TEMPO.CO, Jakarta - Komisi Kepolisian Nasional (Kompolnas) menyesalkan jatuhnya korban jiwa dalam unjuk rasa mahasiwa di sejumlah daerah yang terjadi dalam beberapa hari terakhir. "Korban jiwa tidak perlu terjadi, harus diungkap apa penyebab kematian dan siapa pelakunya," kata anggota Kompolnas Bekto Suprapto, saat dihubungi Tempo, Jumat, 27 September 2019.
Bekto enggan menyimpulkan adanya kesalahan prosedur yang dilakukan kepolisian. Ia mengatakan untuk mengambil kesimpulan, perlu dipastikan penyebab kematian korban. Adapun penyebab kematian hanya dapat diperoleh melalui tindakan otopsi oleh ahli kedokteran forensik.
Akan halnya mengenai jenis peluru, perlu investigasi memastikan peluru hampa atau peluru karet atau gas air mata. “Ada pertanggung jawabannya. Pengawas internal dalam hal ini Propam, harus proaktif."
Dalam penanganan unjuk rasa, kata Bekto, ada dua aturan yang berlaku kepada anggota Polri, yaitu Perkap penanganan unjuk rasa dan Perkap implementasi hak asasi manusia dalam tugas Polri. Ia menilai kedua aturan sudah lengkap dan tinggal melihat penerapannya di lapangan.
Jika memang aparat kepolisian yang menembak, dengan peluru karet ataupun peluru tajam, tetap harus dibuktikan. Selain dilihat dari ada tidaknya luka tembak dari korban, Bekto mengatakan hal ini juga bisa dilihat dari jelaga pada pakaian atau permukaan kulit korban, selongsong peluru, proyektil (jika ada), dan senjata yang dipakai.

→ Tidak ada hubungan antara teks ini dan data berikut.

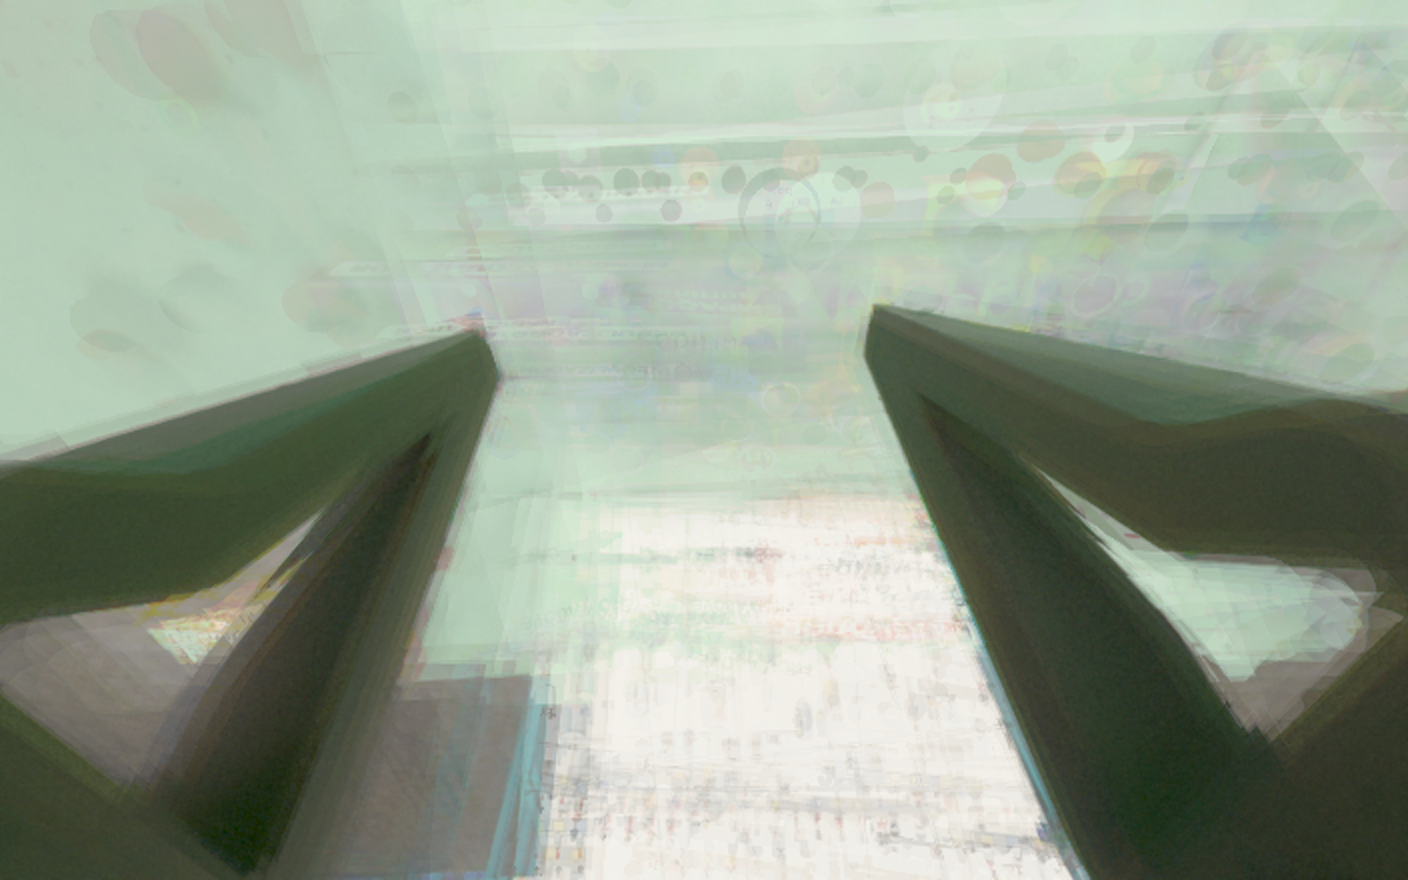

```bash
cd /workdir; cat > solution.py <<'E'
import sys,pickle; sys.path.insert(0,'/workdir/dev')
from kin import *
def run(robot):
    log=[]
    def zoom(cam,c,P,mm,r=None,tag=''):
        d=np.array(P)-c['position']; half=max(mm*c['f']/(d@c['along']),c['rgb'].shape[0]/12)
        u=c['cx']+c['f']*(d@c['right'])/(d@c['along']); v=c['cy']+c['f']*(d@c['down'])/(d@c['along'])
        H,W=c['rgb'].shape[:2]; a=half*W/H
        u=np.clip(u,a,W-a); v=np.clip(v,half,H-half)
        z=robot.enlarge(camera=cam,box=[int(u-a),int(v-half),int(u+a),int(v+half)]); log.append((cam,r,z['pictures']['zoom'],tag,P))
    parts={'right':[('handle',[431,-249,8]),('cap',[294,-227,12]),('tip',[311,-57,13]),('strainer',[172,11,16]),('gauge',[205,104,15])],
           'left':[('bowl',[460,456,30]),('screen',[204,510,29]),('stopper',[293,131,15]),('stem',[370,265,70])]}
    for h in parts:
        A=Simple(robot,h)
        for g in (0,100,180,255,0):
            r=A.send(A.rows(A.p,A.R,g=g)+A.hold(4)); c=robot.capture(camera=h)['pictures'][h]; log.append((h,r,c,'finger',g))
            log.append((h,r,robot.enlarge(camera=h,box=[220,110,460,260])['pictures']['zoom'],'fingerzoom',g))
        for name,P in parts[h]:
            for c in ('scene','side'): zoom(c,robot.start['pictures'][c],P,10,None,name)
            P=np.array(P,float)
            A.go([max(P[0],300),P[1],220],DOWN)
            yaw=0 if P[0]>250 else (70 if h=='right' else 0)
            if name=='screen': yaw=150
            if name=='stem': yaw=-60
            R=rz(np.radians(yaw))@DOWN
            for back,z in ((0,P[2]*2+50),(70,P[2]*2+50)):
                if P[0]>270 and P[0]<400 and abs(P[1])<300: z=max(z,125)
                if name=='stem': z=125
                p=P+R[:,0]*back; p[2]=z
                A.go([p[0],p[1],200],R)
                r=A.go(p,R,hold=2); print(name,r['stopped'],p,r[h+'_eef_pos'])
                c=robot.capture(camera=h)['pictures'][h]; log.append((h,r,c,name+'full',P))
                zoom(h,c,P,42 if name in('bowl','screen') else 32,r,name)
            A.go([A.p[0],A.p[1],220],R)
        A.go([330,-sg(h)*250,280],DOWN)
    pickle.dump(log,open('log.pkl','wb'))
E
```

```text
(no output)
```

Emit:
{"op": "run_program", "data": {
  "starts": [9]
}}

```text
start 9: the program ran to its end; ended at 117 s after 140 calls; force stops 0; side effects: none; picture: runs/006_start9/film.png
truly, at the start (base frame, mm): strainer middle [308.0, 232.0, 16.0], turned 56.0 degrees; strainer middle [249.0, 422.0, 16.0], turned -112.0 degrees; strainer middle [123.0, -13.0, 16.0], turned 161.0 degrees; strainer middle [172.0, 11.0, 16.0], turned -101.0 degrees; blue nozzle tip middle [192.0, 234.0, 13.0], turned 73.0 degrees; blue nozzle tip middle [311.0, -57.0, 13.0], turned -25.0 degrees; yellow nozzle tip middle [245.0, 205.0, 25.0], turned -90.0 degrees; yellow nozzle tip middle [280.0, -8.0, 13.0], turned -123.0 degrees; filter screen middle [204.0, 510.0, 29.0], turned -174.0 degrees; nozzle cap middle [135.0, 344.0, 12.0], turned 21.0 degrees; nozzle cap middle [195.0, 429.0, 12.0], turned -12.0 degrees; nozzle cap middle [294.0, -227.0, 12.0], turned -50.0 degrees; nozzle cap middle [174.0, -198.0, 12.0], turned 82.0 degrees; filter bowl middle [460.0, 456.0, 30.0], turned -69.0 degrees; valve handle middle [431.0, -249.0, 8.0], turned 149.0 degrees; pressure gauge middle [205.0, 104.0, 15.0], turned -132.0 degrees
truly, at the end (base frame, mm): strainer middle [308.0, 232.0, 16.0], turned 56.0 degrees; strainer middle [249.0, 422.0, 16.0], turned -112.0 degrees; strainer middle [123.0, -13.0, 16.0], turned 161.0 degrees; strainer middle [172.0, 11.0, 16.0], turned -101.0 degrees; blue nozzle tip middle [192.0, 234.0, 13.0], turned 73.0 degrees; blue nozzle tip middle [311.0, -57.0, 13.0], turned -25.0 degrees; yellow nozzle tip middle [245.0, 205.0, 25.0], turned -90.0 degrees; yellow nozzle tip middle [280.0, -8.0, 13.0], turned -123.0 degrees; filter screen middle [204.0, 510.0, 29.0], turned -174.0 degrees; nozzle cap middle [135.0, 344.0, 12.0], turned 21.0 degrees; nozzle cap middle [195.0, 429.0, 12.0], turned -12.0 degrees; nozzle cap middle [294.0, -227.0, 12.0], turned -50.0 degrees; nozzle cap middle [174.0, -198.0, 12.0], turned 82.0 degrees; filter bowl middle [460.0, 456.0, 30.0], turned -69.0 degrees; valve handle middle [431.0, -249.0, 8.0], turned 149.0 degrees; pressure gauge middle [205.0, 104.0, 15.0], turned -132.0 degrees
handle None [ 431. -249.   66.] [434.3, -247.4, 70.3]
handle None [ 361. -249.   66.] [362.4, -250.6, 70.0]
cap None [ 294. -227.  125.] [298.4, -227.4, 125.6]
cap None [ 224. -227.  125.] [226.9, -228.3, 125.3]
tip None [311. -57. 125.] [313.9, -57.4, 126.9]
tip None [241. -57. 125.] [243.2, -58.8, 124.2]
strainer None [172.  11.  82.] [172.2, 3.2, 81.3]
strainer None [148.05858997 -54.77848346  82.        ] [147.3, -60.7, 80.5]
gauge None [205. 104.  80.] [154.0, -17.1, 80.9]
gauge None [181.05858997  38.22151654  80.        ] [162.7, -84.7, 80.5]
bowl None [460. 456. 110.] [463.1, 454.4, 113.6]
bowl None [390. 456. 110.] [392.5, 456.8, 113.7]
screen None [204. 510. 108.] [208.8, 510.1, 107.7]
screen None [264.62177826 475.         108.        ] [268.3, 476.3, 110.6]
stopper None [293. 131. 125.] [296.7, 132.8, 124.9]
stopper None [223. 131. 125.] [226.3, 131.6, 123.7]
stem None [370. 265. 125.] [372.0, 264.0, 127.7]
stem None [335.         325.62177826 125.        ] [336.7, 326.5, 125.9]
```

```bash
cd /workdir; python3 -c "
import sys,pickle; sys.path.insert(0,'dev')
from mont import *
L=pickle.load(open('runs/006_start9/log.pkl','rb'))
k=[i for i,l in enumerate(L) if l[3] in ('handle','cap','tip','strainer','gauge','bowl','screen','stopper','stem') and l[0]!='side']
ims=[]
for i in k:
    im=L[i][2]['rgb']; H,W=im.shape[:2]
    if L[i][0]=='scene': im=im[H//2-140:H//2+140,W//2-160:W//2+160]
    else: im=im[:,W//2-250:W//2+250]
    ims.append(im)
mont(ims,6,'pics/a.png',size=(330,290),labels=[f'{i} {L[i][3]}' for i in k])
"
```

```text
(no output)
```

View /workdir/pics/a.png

"Hal ini bisa dibuktikan melalui pemeriksaan balistik," kata Bekto. Ia pun berharap Kapolda Sulawesi Tenggara dapat proaktif dalam memberikan keterangan mengenai situasi ini. Bekto juga mengatakan Kompolnas akan segera meminta keterangan dari mereka untuk menilai situasi ini.
Dalam dua hari ini, dua mahasiswa meninggal seusai aksi. Pertama mahasiswa Fakultas Perikanan dan Ilmu Kelautan (FPIK) UHO Kendari, Immawan Randi meninggal dunia diduga akibat terkena tembakan.
Kedua Yusuf Kardawi, mahasiswa D3 Teknik Sipil Universitas Halu Uleo. Yusuf meninggal di ICU RSUD Bahteramas Kendari pukul 04.05, Jumat waktu setempat. Kepalanya pecah diduga akibat kekerasan yang dilakukan oleh aparat. Tindakan polisi yang dinilai sudah kelewat batas terhadap para pendemo ini juga dikecam sejumlah aktivis HAM.